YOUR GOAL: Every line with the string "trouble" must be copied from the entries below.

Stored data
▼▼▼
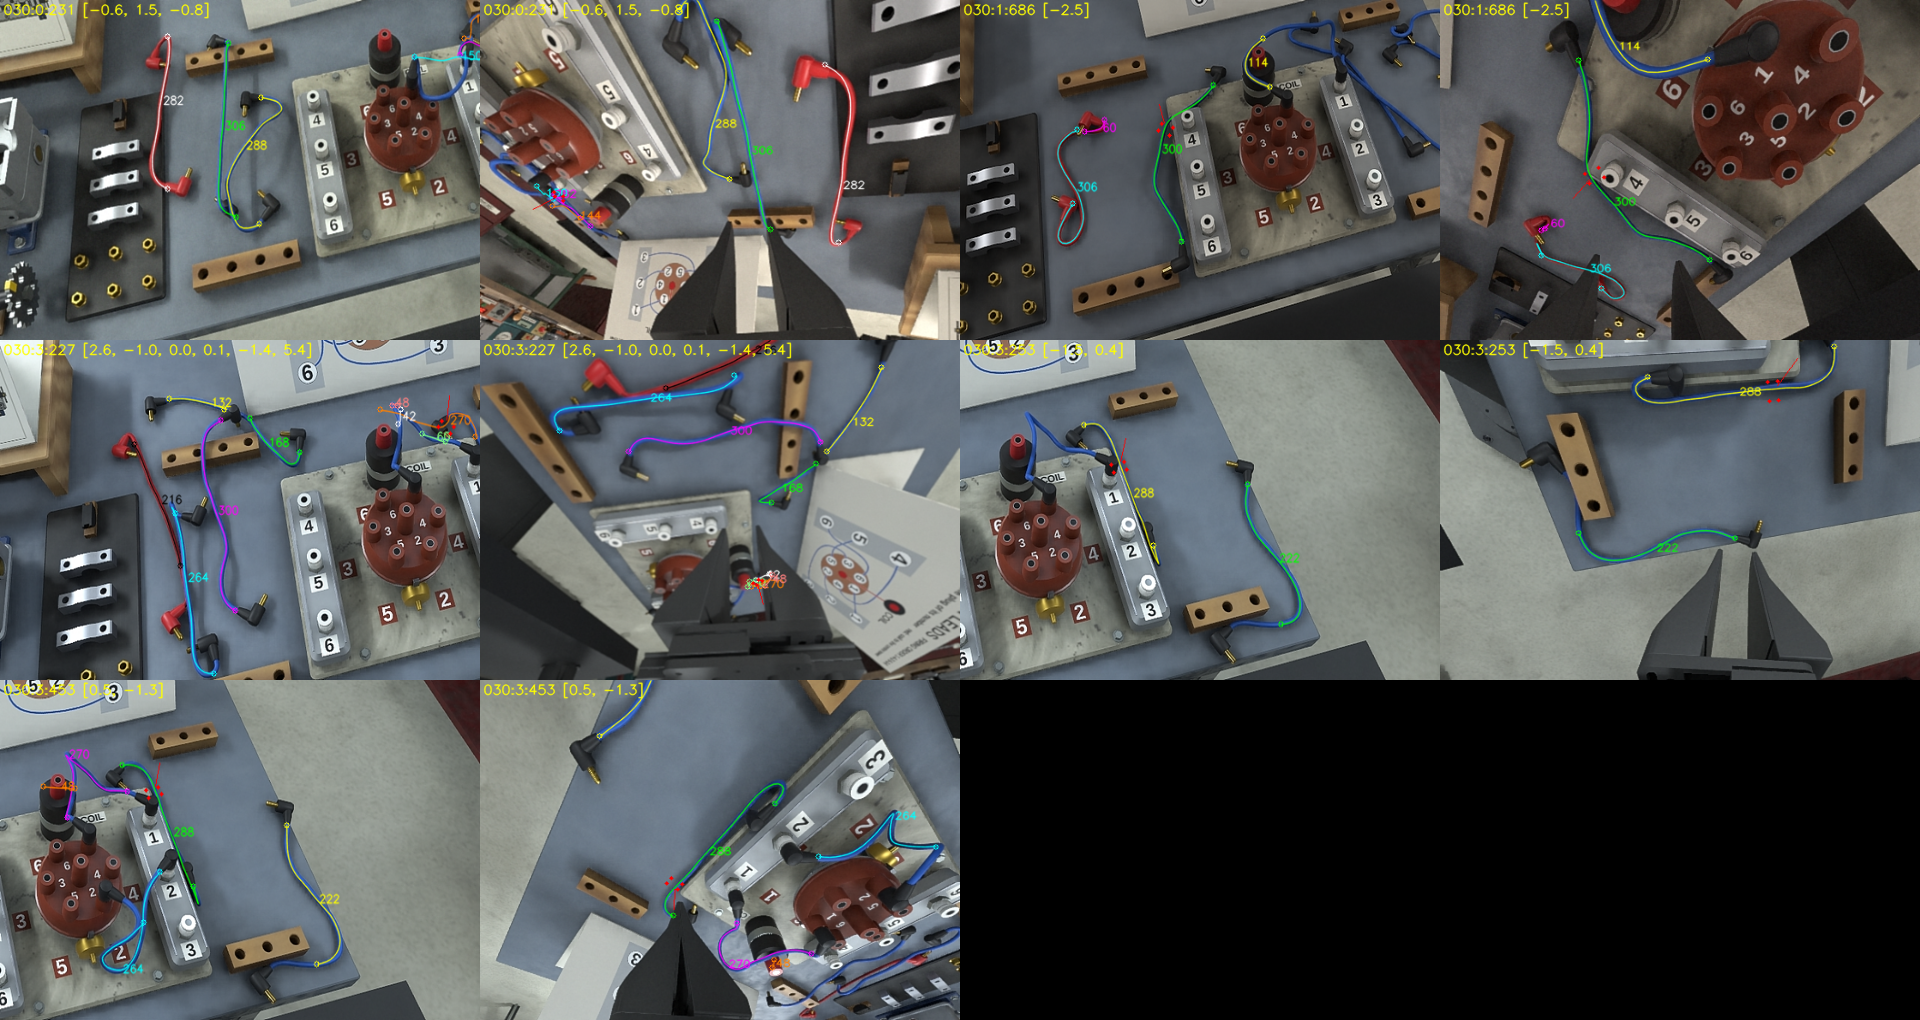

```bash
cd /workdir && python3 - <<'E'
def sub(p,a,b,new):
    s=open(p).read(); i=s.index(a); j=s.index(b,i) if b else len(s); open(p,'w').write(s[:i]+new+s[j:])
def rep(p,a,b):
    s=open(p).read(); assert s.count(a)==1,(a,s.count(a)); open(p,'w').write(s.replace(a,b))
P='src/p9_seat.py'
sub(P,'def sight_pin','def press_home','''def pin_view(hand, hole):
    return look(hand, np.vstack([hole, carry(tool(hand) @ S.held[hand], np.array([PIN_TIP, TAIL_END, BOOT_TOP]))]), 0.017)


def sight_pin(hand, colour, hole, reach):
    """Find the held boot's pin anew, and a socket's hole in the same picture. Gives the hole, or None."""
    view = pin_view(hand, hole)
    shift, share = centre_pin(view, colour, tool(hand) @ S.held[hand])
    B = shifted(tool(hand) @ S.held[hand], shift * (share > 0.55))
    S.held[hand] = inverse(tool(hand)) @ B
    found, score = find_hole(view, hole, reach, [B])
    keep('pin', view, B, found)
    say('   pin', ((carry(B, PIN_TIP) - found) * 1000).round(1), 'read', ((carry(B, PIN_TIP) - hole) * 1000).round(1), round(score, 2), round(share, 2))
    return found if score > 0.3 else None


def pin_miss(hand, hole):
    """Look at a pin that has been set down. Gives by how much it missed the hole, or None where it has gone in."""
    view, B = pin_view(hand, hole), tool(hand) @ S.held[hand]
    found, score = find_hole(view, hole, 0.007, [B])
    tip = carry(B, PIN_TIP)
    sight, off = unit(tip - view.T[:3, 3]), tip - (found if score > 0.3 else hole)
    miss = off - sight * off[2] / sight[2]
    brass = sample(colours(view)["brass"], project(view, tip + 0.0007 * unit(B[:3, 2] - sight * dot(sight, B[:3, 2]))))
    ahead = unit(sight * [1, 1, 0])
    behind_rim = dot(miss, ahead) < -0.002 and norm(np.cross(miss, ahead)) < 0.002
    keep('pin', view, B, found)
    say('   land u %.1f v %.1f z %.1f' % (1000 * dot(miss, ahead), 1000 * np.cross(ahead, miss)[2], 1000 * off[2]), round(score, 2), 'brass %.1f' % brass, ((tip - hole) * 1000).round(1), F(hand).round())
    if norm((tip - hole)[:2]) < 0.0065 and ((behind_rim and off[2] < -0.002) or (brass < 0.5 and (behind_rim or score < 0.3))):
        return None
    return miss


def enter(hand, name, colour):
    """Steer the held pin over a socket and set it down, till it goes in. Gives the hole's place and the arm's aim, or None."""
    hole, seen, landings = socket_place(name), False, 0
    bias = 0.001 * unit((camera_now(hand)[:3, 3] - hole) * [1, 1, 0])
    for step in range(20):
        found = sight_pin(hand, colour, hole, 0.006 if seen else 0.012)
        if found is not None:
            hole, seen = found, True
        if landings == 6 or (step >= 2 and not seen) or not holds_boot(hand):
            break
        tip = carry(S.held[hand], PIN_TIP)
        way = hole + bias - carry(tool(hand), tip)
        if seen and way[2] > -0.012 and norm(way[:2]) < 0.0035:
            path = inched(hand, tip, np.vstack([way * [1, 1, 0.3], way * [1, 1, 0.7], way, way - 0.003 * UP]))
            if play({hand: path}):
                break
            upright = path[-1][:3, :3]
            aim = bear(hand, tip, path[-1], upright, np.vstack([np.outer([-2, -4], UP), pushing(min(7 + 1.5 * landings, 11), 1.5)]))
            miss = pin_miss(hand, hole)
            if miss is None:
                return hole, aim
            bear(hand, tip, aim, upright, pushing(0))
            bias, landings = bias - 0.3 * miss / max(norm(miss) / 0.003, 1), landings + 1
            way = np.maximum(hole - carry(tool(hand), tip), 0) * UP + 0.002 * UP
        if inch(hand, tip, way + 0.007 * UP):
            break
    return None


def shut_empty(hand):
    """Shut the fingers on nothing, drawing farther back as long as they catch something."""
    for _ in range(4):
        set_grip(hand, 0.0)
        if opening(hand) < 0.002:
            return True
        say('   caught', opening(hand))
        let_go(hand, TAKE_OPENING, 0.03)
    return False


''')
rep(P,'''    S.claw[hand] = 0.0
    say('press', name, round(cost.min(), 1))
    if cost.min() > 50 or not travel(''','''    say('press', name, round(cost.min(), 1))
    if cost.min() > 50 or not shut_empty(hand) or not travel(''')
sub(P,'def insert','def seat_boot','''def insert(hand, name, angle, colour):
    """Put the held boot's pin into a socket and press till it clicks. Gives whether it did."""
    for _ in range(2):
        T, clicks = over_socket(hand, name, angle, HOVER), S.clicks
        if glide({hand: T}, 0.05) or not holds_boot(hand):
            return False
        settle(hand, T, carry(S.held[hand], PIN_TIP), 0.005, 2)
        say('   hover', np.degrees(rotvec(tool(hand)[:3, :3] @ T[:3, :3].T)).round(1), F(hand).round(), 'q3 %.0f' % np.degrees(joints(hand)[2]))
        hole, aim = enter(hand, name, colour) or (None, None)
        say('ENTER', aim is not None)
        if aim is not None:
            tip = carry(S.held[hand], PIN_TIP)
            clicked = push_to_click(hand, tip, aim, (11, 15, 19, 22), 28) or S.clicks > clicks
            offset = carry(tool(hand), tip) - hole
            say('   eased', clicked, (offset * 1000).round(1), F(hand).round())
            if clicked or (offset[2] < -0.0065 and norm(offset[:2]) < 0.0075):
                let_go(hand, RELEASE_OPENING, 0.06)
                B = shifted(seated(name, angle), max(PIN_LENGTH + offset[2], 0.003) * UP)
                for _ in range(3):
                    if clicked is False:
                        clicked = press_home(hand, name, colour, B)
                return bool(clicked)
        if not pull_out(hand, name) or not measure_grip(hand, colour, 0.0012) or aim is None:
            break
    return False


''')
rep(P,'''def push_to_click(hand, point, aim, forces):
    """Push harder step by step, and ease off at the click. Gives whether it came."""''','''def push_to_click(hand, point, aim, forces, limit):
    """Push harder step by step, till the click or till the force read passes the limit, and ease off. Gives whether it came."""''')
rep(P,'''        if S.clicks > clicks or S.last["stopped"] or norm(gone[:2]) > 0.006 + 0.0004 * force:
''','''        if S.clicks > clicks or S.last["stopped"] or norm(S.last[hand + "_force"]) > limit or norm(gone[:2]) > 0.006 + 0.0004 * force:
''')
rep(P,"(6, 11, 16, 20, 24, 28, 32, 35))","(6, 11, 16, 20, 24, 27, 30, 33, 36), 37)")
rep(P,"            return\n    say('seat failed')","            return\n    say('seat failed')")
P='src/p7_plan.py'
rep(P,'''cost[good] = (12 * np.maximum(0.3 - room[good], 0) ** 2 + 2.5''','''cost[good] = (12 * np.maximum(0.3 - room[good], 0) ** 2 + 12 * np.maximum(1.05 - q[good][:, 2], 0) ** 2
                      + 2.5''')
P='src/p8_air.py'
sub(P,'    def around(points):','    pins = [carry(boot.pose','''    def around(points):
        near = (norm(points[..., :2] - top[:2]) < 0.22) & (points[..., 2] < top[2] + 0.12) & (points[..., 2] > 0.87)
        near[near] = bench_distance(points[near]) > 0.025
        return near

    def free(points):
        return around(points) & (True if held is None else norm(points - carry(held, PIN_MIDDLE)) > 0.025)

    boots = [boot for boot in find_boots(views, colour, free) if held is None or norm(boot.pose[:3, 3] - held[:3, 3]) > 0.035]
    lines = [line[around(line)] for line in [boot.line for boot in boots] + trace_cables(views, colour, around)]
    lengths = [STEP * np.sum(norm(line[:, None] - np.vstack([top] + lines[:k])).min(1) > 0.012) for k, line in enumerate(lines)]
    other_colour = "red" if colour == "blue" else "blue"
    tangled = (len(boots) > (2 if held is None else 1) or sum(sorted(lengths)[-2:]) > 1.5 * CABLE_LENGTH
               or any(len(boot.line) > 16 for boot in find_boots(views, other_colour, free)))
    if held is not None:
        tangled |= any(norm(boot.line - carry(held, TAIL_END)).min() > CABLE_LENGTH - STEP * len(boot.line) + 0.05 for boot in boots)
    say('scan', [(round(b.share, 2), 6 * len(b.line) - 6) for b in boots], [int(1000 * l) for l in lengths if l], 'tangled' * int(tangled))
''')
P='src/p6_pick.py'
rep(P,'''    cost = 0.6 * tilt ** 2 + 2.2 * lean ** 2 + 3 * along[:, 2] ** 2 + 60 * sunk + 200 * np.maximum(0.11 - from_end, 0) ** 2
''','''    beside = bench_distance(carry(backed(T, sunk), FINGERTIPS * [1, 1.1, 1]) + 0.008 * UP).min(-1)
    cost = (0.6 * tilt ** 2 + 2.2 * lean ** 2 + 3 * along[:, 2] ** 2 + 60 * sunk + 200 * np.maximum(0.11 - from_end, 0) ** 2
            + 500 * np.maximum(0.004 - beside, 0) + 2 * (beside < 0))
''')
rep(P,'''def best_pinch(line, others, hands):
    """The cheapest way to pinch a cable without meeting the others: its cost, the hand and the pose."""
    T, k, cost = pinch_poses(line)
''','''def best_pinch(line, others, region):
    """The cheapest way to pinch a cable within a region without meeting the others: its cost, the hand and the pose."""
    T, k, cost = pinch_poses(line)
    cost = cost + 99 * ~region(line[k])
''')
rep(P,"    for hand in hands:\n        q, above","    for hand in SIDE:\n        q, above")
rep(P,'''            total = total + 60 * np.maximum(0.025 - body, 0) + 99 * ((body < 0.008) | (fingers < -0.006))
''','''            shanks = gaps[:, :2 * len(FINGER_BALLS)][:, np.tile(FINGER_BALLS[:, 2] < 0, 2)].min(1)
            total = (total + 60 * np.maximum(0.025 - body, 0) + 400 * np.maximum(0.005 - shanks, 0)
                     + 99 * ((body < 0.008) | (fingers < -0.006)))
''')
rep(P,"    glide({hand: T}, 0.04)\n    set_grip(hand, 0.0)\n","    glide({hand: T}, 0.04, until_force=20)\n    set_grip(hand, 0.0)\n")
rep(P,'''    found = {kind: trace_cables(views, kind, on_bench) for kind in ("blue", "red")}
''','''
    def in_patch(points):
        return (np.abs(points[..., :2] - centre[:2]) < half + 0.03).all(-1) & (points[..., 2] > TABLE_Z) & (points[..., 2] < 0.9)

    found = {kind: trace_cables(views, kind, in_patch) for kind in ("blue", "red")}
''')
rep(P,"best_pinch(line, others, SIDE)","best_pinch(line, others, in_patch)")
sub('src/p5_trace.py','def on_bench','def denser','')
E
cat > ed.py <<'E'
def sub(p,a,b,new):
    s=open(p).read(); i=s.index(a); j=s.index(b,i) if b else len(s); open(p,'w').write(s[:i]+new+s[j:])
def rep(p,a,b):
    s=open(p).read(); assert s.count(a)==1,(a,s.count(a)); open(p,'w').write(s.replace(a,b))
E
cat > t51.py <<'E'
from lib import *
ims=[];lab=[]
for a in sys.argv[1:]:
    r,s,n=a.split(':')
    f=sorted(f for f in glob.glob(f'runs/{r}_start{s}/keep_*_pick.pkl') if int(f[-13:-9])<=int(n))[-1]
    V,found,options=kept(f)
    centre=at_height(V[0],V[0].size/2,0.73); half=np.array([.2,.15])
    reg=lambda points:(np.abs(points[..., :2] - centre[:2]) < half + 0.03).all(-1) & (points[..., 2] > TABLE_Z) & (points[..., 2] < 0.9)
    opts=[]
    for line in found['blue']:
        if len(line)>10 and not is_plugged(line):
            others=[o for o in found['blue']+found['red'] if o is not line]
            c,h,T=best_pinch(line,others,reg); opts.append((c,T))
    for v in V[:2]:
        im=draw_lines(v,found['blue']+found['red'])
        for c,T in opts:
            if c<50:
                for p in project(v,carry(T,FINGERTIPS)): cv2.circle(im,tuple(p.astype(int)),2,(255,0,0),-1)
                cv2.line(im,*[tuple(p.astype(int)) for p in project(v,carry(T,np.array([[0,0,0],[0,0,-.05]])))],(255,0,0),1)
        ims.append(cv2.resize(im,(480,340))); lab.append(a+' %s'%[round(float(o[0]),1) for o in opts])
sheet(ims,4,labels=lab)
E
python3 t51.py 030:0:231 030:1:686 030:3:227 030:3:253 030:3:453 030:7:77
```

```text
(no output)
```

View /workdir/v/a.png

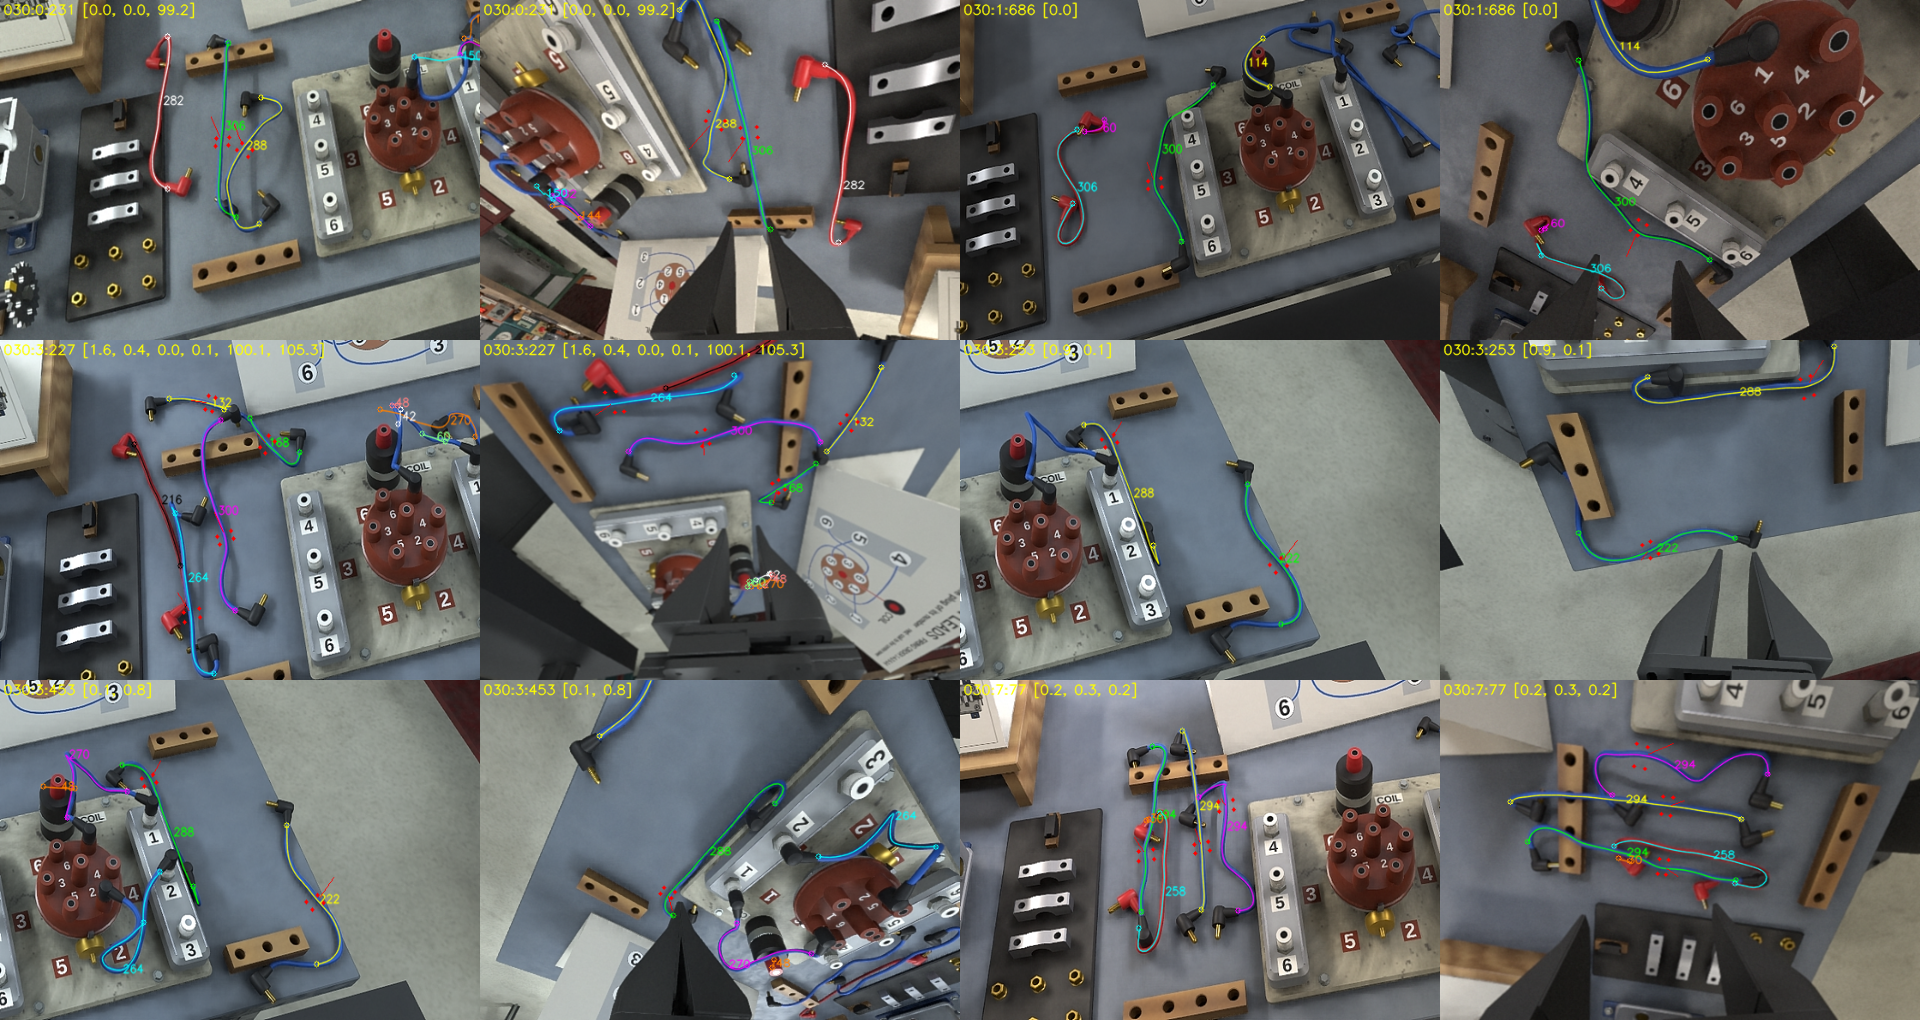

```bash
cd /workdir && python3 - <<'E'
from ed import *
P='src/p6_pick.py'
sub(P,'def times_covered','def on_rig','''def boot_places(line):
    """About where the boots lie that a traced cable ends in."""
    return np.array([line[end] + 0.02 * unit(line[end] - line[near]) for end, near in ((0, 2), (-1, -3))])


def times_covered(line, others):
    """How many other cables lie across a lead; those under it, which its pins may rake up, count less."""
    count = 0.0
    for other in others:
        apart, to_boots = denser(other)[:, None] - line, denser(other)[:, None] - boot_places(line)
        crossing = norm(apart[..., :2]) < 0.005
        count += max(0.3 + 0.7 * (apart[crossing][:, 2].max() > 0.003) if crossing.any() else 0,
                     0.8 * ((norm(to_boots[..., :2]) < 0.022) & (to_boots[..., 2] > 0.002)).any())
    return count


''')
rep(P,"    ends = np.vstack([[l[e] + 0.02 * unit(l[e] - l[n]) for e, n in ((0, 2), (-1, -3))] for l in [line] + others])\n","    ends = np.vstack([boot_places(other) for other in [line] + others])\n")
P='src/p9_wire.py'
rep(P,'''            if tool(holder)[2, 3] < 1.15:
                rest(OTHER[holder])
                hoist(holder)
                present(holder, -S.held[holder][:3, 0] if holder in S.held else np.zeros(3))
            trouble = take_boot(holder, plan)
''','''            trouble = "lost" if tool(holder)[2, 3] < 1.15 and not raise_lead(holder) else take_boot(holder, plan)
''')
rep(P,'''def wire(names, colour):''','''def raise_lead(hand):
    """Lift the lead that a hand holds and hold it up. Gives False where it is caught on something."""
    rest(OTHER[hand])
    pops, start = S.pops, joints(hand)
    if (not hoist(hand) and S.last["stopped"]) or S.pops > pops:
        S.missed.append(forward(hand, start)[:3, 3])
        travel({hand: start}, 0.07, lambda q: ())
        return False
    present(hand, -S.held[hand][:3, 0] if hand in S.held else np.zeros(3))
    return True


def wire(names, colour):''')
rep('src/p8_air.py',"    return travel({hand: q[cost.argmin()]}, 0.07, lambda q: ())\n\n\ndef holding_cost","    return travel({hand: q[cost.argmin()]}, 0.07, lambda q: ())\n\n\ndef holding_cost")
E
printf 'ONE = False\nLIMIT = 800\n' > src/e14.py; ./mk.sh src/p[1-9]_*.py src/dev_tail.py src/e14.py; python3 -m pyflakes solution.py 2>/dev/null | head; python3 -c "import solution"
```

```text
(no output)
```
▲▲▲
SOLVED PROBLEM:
            trouble = take_boot(holder, plan)
''','''            trouble = "lost" if tool(holder)[2, 3] < 1.15 and not raise_lead(holder) else take_boot(holder, plan)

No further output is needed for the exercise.